Люди всю жизнь ждут, когда же что-нибудь начнется, а вместо этого приходят к концу.
И нечего жаловаться. Все рано или поздно находят свой конец.
В одиночестве
Мне нравится ходить в школу. Нельзя сказать, что я обожаю нашу Бакстерскую школу – тюрьму из красного кирпича, где местная футбольная команда и их болельщицы – «Бакстерские вороны» – острыми клювами поддерживают заведенный порядок. Просто я люблю своих друзей, мне с ними хорошо и весело.
Чаще всего.
У нас в кафетерии свой столик. Первый, кто приходит, сразу же занимает его, и все привыкли видеть за ним нашу неразлучную четверку. Сьюзи в бесформенных толстовках с капюшонами – она или прячет глаза от задир-футболистов, или, наоборот, бросает на них пылающие сердитые взгляды. Роз с ее туманным взглядом и взвешенным мнением. И мы с Харви – всегда сидим бок о бок. Обычно мы весь обед весело болтаем.

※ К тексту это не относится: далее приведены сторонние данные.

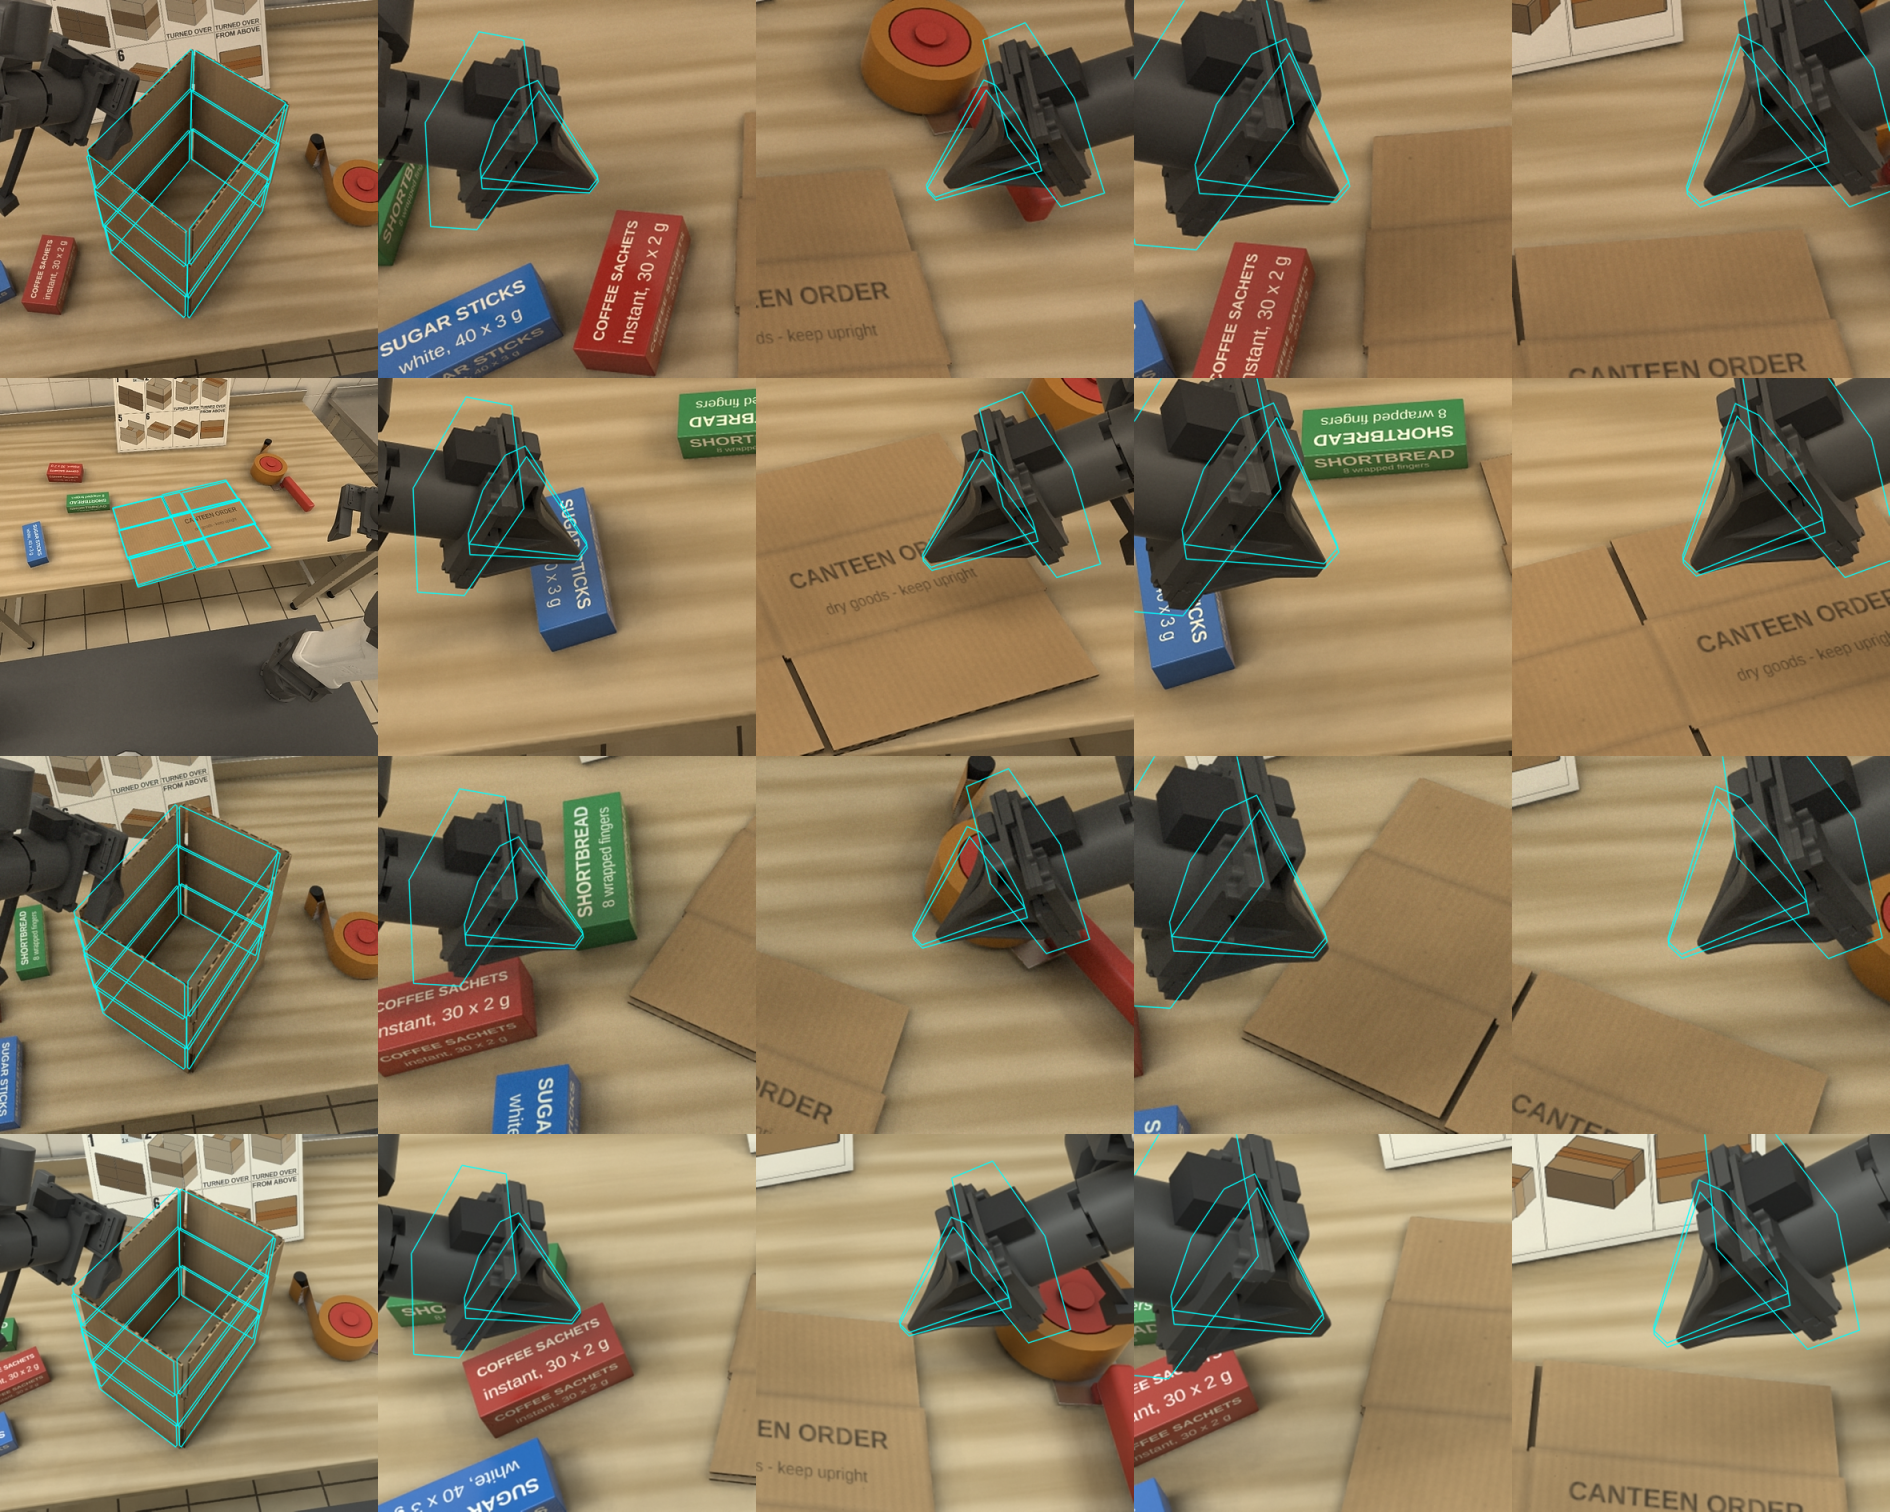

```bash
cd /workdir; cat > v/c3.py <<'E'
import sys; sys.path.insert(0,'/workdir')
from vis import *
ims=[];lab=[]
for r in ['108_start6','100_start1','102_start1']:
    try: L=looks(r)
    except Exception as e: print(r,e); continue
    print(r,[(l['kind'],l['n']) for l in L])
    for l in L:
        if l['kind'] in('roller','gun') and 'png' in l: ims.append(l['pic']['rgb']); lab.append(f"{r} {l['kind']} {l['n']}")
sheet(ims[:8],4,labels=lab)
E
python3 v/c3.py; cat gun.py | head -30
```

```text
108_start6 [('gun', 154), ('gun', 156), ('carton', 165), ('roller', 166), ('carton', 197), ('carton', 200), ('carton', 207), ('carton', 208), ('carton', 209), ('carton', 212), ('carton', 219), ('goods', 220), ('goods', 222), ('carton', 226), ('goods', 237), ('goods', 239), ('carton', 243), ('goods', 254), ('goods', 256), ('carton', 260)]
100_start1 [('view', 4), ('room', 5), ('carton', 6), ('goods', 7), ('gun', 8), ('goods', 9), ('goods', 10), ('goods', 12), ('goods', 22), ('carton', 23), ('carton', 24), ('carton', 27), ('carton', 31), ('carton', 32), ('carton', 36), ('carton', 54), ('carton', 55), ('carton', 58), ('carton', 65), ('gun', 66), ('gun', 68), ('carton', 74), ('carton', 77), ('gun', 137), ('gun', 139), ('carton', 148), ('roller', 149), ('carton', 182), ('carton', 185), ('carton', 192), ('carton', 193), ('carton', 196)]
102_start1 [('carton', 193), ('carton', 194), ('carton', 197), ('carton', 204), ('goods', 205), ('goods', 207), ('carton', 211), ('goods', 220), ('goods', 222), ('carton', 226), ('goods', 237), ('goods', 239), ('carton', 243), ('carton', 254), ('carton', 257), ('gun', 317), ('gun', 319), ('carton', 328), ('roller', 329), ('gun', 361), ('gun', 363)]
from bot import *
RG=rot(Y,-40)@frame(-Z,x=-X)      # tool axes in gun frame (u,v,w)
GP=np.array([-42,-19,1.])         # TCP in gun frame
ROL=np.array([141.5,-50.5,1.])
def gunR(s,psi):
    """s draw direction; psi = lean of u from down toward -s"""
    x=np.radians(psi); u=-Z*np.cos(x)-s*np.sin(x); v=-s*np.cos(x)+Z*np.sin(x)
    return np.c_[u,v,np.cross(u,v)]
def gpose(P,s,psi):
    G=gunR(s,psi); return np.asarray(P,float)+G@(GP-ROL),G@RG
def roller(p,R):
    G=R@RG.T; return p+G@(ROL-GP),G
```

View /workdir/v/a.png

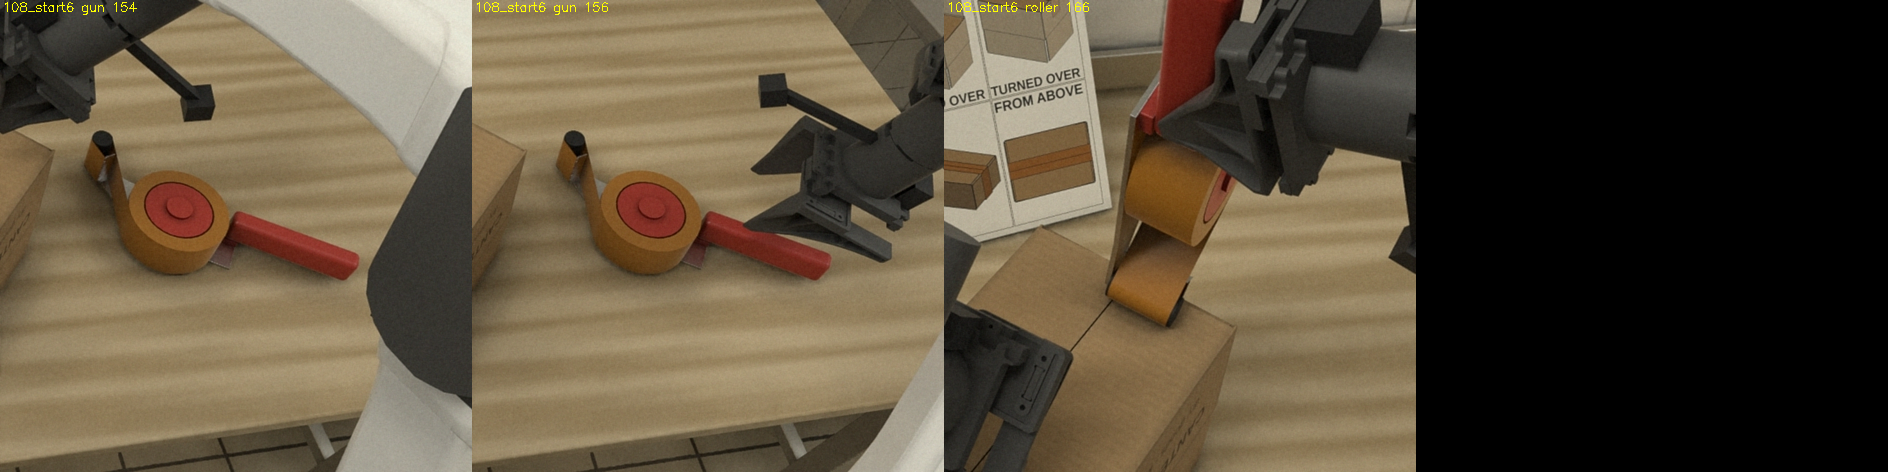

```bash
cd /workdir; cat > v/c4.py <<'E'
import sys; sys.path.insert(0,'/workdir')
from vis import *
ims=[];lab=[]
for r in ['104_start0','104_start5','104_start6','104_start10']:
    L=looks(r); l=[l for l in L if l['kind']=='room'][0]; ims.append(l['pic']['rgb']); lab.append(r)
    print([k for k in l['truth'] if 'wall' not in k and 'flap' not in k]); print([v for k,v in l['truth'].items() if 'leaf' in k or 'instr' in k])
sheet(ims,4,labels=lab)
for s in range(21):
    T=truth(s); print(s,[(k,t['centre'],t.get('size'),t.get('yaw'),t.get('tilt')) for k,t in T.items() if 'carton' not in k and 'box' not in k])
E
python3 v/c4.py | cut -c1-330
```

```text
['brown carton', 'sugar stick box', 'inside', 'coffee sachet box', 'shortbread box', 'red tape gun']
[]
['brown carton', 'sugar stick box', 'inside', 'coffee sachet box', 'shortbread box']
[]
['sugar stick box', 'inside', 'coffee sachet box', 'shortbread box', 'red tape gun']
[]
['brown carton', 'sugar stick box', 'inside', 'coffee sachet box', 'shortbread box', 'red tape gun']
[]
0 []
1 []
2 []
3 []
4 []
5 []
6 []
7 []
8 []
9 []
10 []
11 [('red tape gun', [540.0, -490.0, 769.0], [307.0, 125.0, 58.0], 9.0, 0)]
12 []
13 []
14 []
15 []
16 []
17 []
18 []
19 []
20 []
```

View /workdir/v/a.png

Все мы мало рассказываем о своих семьях. По-моему, у дяди Сьюзи есть какие-то серьезные проблемы. Отец Харви – сам по себе проблема. А у Роз отец – преподобный Уолкер. Сложно это – иметь лучшую подругу, у которой отец священник, если твои две тетушки в любой момент могут случайно обронить «Слава Сатане!».
Обычно мы болтаем о книгах и о фильмах, о телепередачах и об искусстве. Харви может многое рассказать о супергероях золотого века, а я – о классических ужастиках.
Сегодня Харви ничего не ест, а говорит еще меньше.
– Что с ним стряслось? – шепнула Сьюзи, когда Харви потащил обратно свой нетронутый поднос. – Его ничто не интересует. Даже Сабрина!